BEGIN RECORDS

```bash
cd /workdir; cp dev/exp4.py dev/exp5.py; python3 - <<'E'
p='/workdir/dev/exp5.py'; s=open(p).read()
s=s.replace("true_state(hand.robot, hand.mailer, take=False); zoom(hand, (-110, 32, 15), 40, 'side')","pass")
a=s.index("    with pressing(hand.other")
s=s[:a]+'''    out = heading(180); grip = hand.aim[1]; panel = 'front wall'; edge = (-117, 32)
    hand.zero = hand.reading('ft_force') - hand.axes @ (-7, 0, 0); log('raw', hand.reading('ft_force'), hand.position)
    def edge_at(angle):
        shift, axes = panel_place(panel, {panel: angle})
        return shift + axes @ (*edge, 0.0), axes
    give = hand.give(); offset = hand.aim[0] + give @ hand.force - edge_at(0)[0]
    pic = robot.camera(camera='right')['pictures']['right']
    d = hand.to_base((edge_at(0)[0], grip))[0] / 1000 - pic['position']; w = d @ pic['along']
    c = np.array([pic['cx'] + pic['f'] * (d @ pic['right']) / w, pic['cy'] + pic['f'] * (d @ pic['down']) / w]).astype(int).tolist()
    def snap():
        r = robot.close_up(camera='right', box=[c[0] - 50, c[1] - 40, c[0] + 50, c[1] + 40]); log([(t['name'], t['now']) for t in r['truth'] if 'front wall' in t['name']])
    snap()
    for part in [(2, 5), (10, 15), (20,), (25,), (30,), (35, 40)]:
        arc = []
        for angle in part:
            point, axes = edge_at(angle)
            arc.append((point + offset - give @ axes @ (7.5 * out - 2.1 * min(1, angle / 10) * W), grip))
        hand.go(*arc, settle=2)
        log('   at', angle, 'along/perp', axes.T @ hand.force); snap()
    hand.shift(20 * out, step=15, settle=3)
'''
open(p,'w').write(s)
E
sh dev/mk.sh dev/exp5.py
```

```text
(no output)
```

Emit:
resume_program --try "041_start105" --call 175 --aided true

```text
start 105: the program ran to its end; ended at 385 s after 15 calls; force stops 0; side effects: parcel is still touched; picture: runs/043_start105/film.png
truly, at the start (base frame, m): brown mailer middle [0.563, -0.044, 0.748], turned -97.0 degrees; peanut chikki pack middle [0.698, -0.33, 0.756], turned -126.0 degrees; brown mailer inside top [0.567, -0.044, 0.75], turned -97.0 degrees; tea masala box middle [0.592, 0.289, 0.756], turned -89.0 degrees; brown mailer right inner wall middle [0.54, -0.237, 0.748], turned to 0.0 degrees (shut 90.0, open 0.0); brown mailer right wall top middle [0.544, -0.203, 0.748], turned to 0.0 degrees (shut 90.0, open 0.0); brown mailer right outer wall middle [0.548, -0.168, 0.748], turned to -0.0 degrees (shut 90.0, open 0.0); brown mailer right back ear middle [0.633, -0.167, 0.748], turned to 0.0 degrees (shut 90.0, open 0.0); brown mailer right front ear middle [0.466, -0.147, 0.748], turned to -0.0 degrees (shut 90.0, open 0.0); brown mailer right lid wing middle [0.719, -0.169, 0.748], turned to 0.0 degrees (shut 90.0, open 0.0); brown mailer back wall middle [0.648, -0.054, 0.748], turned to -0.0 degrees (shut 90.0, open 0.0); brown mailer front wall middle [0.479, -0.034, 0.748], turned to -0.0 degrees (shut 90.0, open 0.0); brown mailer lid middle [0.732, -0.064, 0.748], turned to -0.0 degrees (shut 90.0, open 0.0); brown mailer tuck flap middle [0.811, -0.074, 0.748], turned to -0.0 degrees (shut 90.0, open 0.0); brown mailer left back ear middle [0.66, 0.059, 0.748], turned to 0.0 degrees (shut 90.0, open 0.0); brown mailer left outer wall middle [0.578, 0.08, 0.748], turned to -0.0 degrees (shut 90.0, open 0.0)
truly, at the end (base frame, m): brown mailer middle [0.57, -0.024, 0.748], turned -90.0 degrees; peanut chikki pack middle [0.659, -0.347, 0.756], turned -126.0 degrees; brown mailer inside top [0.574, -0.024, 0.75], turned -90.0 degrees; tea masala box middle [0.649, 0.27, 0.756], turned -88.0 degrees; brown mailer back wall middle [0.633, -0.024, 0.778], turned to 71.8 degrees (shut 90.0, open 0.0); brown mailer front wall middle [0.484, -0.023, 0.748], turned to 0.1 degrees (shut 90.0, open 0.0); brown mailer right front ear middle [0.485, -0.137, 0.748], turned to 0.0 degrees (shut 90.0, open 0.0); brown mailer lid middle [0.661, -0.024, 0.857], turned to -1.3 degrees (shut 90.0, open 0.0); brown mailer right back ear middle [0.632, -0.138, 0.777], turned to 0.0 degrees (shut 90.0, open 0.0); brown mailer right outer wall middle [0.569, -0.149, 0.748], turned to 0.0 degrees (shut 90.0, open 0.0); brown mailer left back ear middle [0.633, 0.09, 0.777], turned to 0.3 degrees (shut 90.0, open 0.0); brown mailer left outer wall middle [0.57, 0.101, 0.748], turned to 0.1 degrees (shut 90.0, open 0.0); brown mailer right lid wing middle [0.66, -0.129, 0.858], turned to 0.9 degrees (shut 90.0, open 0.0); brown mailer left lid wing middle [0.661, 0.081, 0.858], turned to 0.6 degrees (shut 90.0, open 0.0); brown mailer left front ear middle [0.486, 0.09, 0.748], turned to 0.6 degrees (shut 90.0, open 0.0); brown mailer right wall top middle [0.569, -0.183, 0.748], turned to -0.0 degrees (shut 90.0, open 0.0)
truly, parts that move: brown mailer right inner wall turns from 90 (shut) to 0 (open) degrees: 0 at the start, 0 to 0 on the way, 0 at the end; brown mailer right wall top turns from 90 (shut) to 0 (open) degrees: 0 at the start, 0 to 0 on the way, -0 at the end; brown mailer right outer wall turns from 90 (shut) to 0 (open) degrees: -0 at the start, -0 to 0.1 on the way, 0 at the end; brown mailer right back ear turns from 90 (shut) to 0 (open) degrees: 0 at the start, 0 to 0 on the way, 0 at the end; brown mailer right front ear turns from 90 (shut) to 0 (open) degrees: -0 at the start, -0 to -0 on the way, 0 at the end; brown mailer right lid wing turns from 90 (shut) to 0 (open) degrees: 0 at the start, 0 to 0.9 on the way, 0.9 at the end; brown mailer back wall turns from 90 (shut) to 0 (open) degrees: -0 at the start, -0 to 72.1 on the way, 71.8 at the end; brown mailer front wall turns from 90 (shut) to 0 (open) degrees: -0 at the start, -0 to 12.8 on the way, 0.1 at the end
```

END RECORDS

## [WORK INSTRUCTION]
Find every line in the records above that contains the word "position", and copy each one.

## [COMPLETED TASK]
    hand.zero = hand.reading('ft_force') - hand.axes @ (-7, 0, 0); log('raw', hand.reading('ft_force'), hand.position)
    d = hand.to_base((edge_at(0)[0], grip))[0] / 1000 - pic['position']; w = d @ pic['along']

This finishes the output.